Currently, at the mouse testing phase, you generally have a target condition and a handful of candidate drug molecules. One goes in each mouse and you observe what happens — and there’s a real chance all of them will flunk at this crucial stage.

Manifold’s innovation is parallelizing in vivo testing with up to a hundred simultaneous tests in a single mouse. To make this happen it has invented a “protein barcoding” tech that you might think of as molecular RFID tags.

Illustration of multiple “barcodes” attached to proteins to be tested in vivo.

“The way it works is we attach an extra bit of protein, our protein barcode, and that makes the protein trackable and we can track it wherever it goes in a system,” Kuznetsov said. Rather than verifying lab tests, “It’s more for informing design. There’s a lot of AI and machine learning driven development, a lot of design on the computer. We focus on a specific cancer target, something on the surface of cancer cells that really flags that this is a cancer cell, and figure out the drug designs that go very specifically to those cancer cells — and don’t go anywhere else.”

The problem here is that at this stage, you might be looking at a thousand different proteins, each of which may only vary from the others by a couple amino acids, the building blocks that give proteins their shape and function.

That’s where Manifold’s barcodes come in. Each protein, however similar, gets a tag that is totally unique and identifiable after the fact when put through a proprietary DNA conversion process. Equal quantities of 100 molecules go into the mouse in, maybe 95 don’t do anything, 3 attach to the cancer decently, and 2 attach at a much higher rate. That’s 98 molecules you don’t have to take through further testing.

This screening process takes a lot of uncertainty out of the equation, since you know for sure that this protein actually does what you designed it to do, in a living mammalian system. And this is right after design and low volume synthesis, relatively cheap and early parts of the process.

From left, Manifold co-founders Gleb Kuznetsov, Shane Lofgren, and Pierce Ogden.

The tough part was designing the tags themselves. If you think about it, each little protein barcode has to meet a really high bar.

“There’s a molecular biology component but there’s also a lot of computational side of making these things detectable. They also have to not affect the behavior of the drug, and they must be stable, detectable, unique, and manufacturable,” said Kuznetsov. Designing one would be a challenge — designing 100 could be the foundation of an entirely new drug development path. He compared it to the change that happened in computing when we went from serial processing on CPUs to parallel processing in GPUs.

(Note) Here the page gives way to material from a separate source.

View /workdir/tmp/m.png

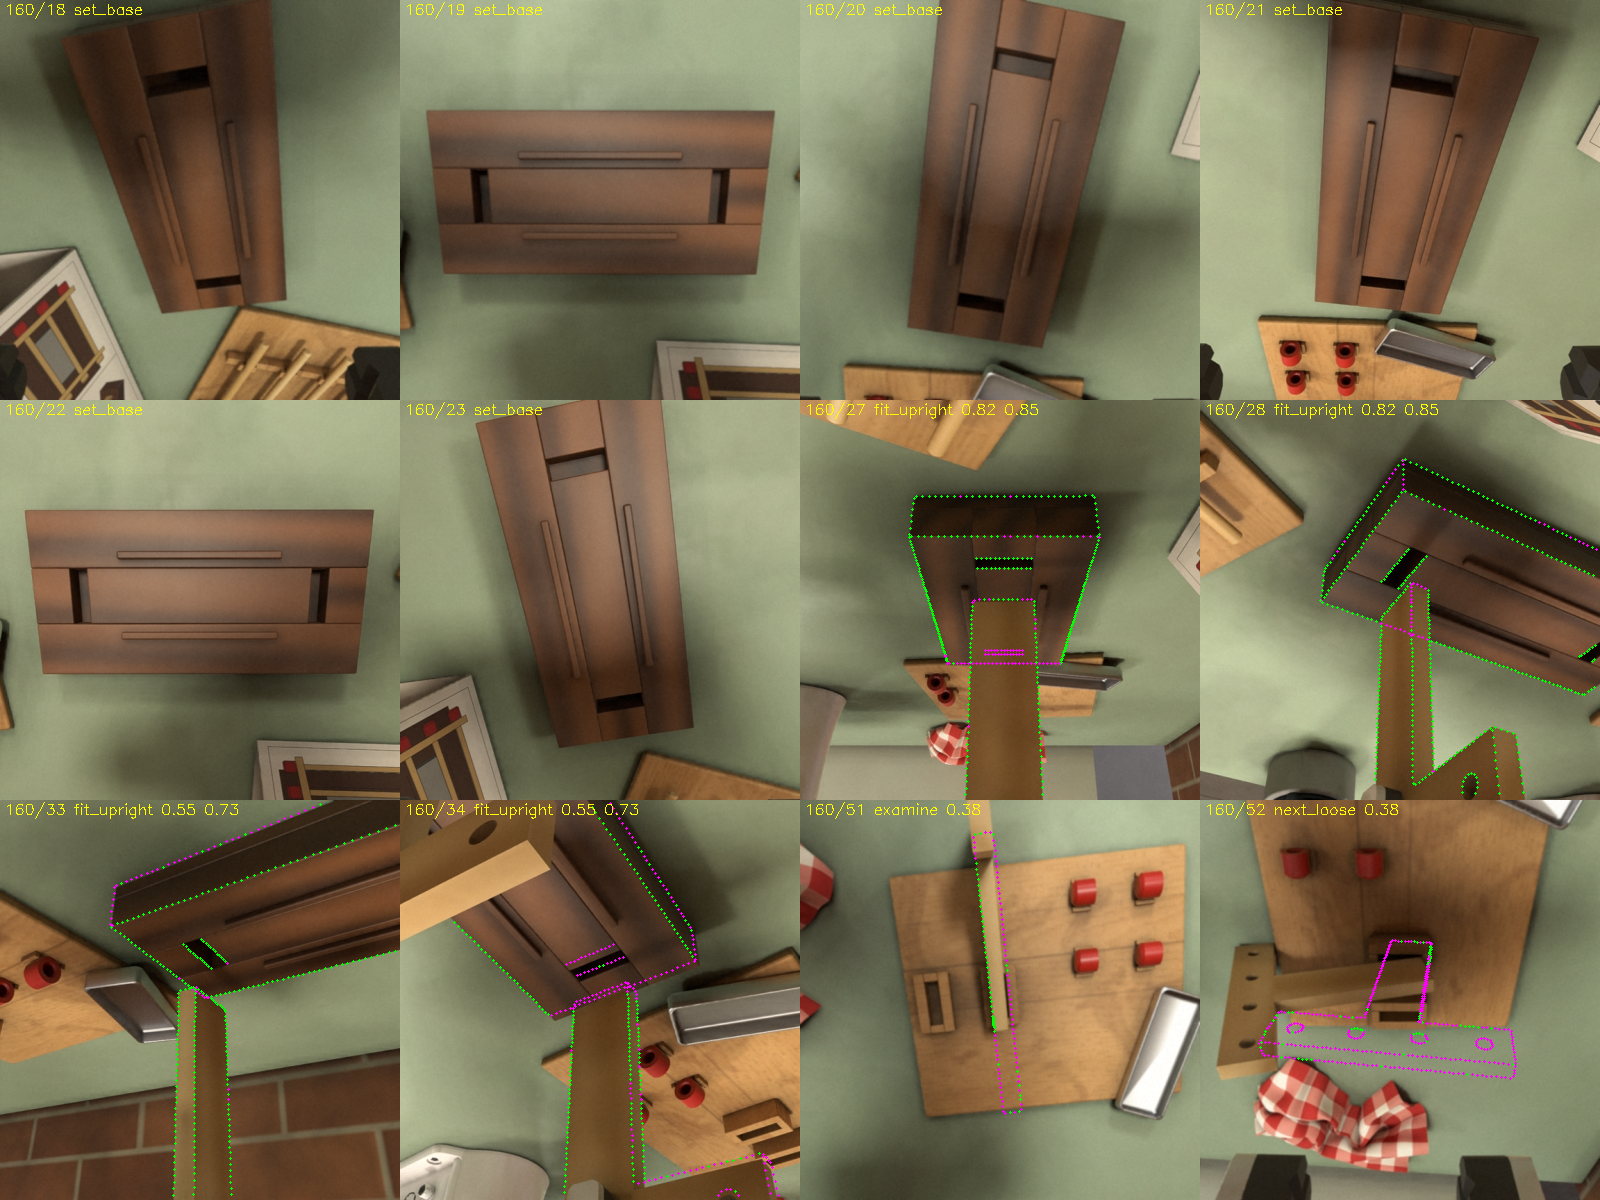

To be clear, though, this isn’t about supercharging testing at other companies — Manifold aims to build an entire vertically integrated drug company based on this biotech-infused approach to testing.

A Manifold Bio employee works in their wet lab.

“We’re going end-to-end internally,” Kuznetsov said. “The drugs we have in house, we created those molecules from scratch, we’ve put them in these pooled in vivo tests, and they’ll soon be at the level of clinical trials.”

Their seed round was to build the foundation and show the tech works — which it has now done. The $40M A round is to start the more expensive and standardized clinical testing process. The company is focused on cancer for now, since that’s not only a huge threat but also a good match for the types of drugs this process excels at finding.

The company is run by Kuznetsov and his co-founders, but genetics pioneer George Church helped come up with and build out the company to start. He’s currently an advisor.

The new funding round was led by Triatomic Capital, with participation from new investors Section 32, FPV Ventures, Horizons Ventures, and Tencent, and existing investors Playground Global, Fifty Years, and FAST by GETTYLAB.